Ready, one line of code was enough and we already have a new list that does not contain repeated products with the same code.

But… do we know what he does inside?

Let’s analyze the source code of this function.

As we can see, it is an inline extension function applicable to any data structure that implements the Iterable interface.

This function depends on two generic classes that it will need for its operation: one that determines the data types of the list to return (the same as the original list) denoted by the letter T, and another that determines the differentiator of the objects, denoted with the letter K.

In the first two lines, two new objects are instantiated. The first is a hash table or dictionary data structure that at the same time implements the Set interface (HashSet): it will not allow repeated elements thanks to the fact that it contains a hash table inside. The second is a simple list that will serve as the resulting filtered list.

Iterates over the original list (shown as this in the for statement) and executes the selector function that is passed as a parameter. This selector function is passed the current element of the iteration.

That means that in each iteration, the function { product -> product.code } will be returning what we want to serve as a unique identifier, that’s why its value is assigned to a variable named “key”.

Once we get the unique identifier (which in our example is the product code), we proceed to insert it into our hash table.

As we can see, this insertion occurs inside a conditional if.

The Set interface states that the add function will return true if, and only if, the element was inserted. And at what point is the element not inserted? Well, when it already exists (it is verified with a hash table!).

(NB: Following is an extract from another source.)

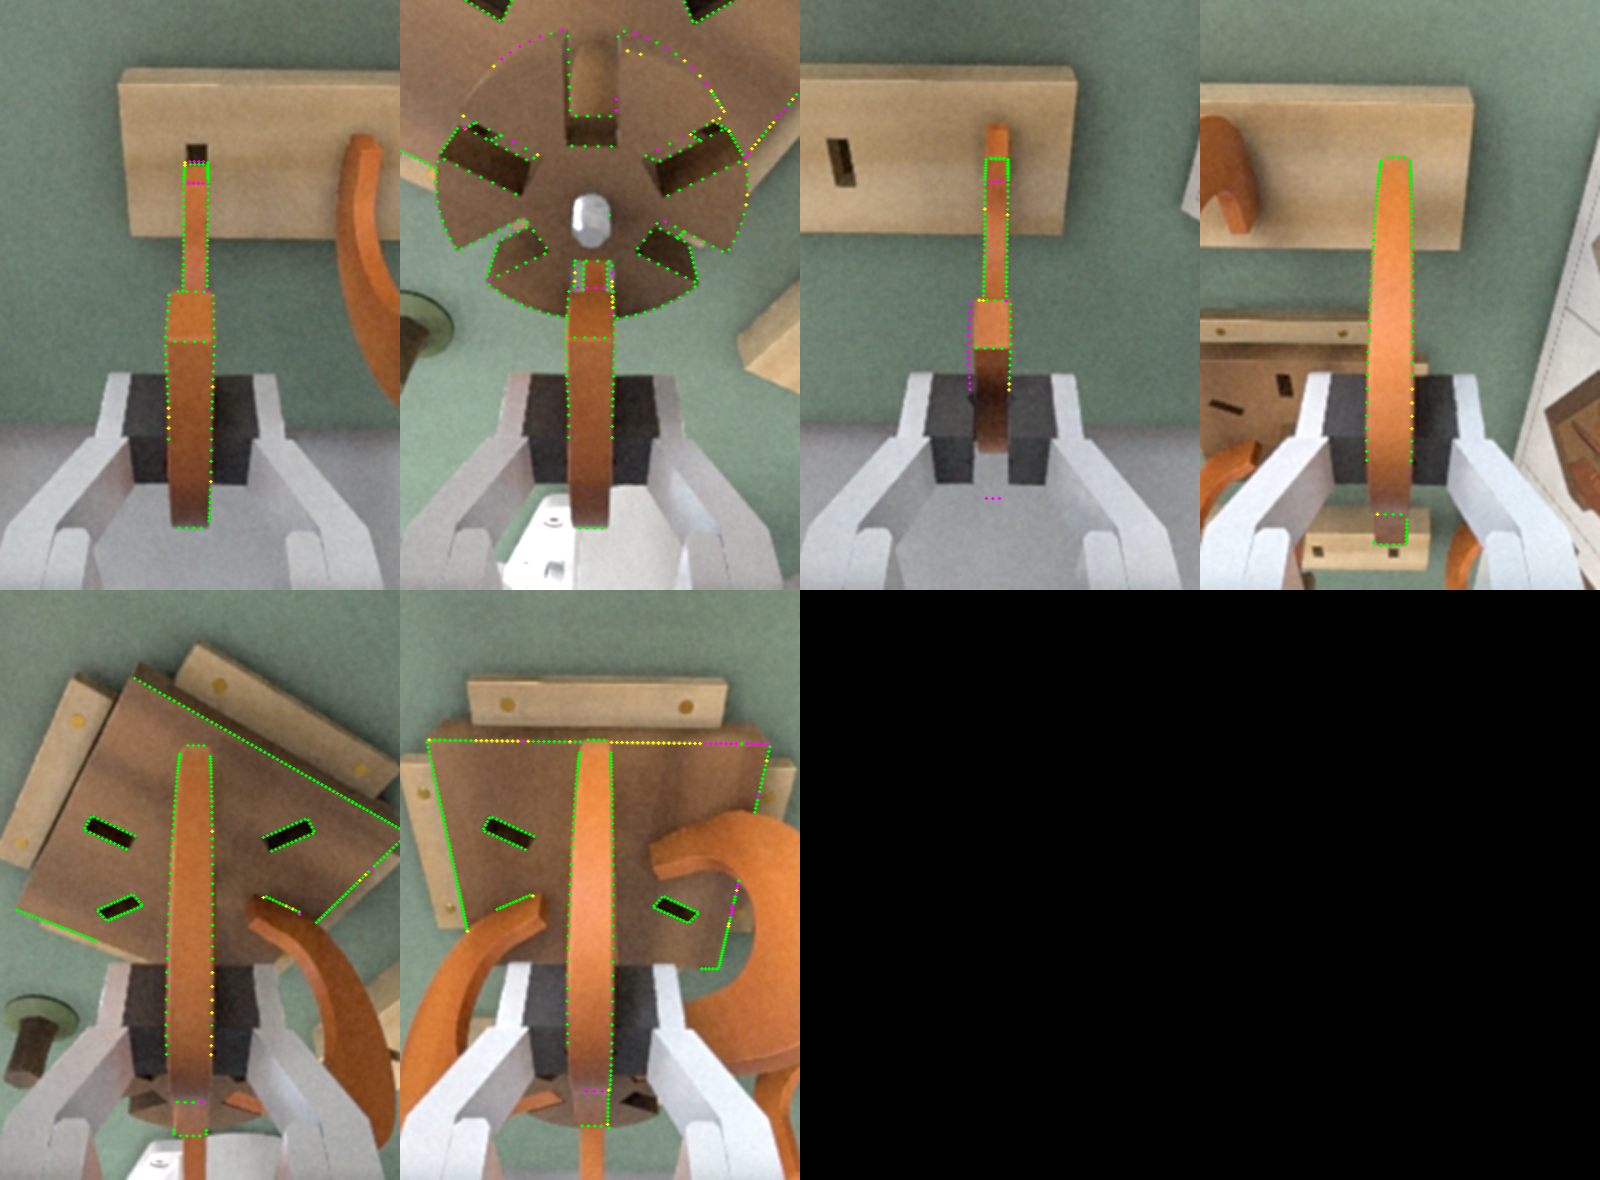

Once we know that this identifier did not exist in our identifier hash table (set.add(key) returns true), then we proceed to insert the element (the product) in our new list (list.add(e)).

No lookup is performed to see if the iteration item already exists in the list. We only try to insert its identifier (the product code) in the hash table and if this operation is successful (returns true) then we just add this product to the filtered list.

Since the whole original list is iterated anyway, the time complexity will be O(n), however, the verification of whether or not an element already exists in the list is returns in constant time O(1), due to our hash table inside our HashSet which will tell us if the identifier was inserted or not.

Of course, when creating two new objects, the memory space used will be a little larger, but not as relevant since the purpose of the HashSet is to store only the identifiers to know if an element has already been created. exists or not in the original list.


  1. The distinctby function uses a HashSet structure to speed up the cost of time with the verification of the existence of an element in our list.

  2. Unlike a HashMap, a HashSet needs only one element at insert time and it cannot be repeated, it acts as key and value at the same time (actually, if we look at the internal implementation, a generic static Object object is used as value).

  3. Of course, distinctBy offers us better performance than if we opted for an implementation of two iterations, one inside the other. However, we could also have used a HashMap and inserted on top of it using the product code as the key and the product as the value. The result would be a clean product structure.

What did you think? Do you also often analyze the functions that we use on a daily basis and that make our lives easier? I would like to know if you know of any other functions or APIs that also make use of these data structures efficiently and simplify our day-to-day developments 😄.